Justamente hay una tendencia al desarrollo de alimentos que sean listos para consumir, y que tengan un mínimo procesamiento posible. Son los alimentos mínimamente procesados, y en particular, a base de alimentos frescos, por ejemplo, frutas y hortalizas mínimamente procesadas, porque sabemos que hay un déficit, por ejemplo, en el consumo de estos productos, entonces, bueno, para salir a darle batalla, digamos, a este consumo y generar productos que sean fáciles de comer a toda hora, en cualquier contexto, espacio, y que sean económicos, toda esa ecuación tiene que estar impuesta a la hora de cómo diseñar un nuevo alimento. Justamente tenemos un déficit, ya sea frutas, hortalizas, también legumbres y entonces la inocuidad alimentaria es lo primero que se debe asegurar, pero también darle un valor agregado y suplir estas demandas también, tanto económicas, de tiempo, espacio, de forma de preparar el alimento. Si hoy en día tenemos menos tiempo para eso, entonces, hay que lograr un alimento funcional, enriquecedor, que pueda suplir esa demanda.

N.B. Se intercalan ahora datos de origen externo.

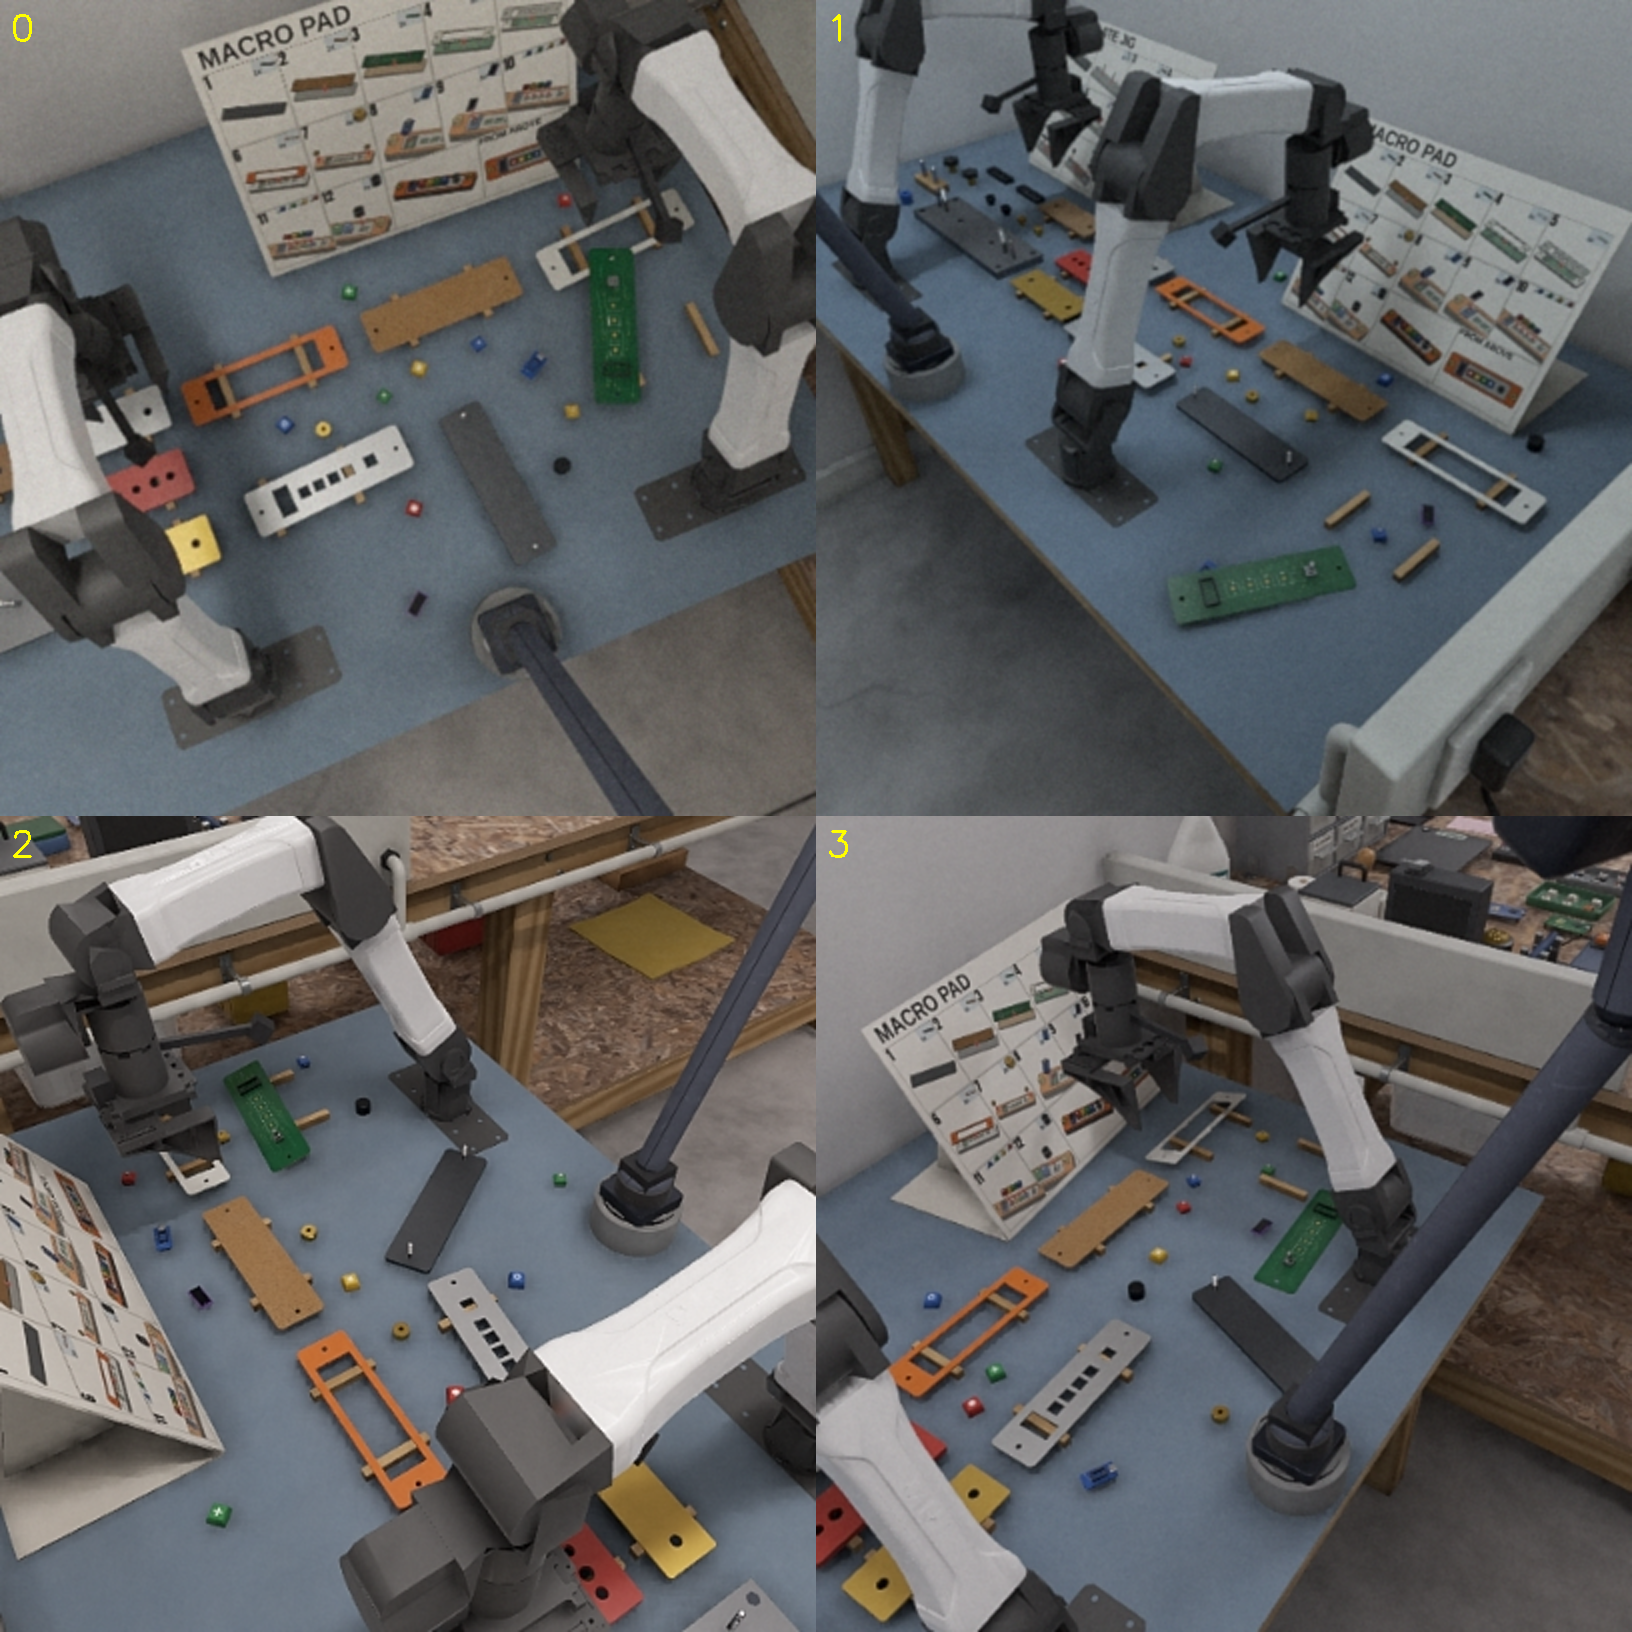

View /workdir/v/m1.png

¿Qué tan saludable es hoy la alimentación en Argentina y qué nivel de conciencia hay sobre esto?
Como decía anteriormente, tenemos una diversidad cultural y un montón de tipos de producciones. Tenemos acceso a esos alimentos, gracias a Dios, tenemos riqueza, soberanía alimentaria, entonces podemos acceder de manera más fácil a productos, tanto de origen animal o vegetal, muy ricos nutricionalmente. Entonces, además de eso, también tenemos una riqueza cultural que nos permite tener una rutina, por así decirlo, de diverso tipo de productos, ya sea de consumo animal, frente, a un asado. También frente a otros acompañamientos de verduras. Cada vez se impulsa más esta cuestión. También se está impulsando el consumo menor hacia micronutrientes que pueden afectar a la salud, ya sea la sal, el azúcar, versus al consumo mejor de vitaminas, minerales, entonces, hay una conciencia. Yo creo, que eso se está impulsando ya desde la nutrición en las escuelas, de poder educar a ese consumidor para que se alimente de manera mejor. Y bueno, además de eso, todo lo que lleva a las rutinas. En otros países por ahí no tienen una rutina específica de alimentación, en Argentina yo creo que sí. Tenemos conciencia y ese poder de decisión.
En ese marco, ¿qué rol cumplen hoy los alimentos congelados?
Sin duda, son tecnologías de preservación que ayudan a que los alimentos tengan mayor vida útil, comercial y también para preservar la inocuidad y la calidad sobre todo. Entonces, el frío, sin duda es una tecnología antigua para poder preservar los alimentos y ahora surgen un montón de otras como hidrofibrizados, tecnologías no térmicas, para preservar los alimentos, por ejemplo, la irradiación. Yo hice mi tesis de doctorado con irradiación, que por ahora todavía es una tecnología así como muy novedosa y por ahí que da miedo también para la población, pero son tecnologías que sirven un montón para poder preservar los alimentos y de esa forma poder llegar a más consumidores en un país donde la extensión y la logística es compleja sobre todo.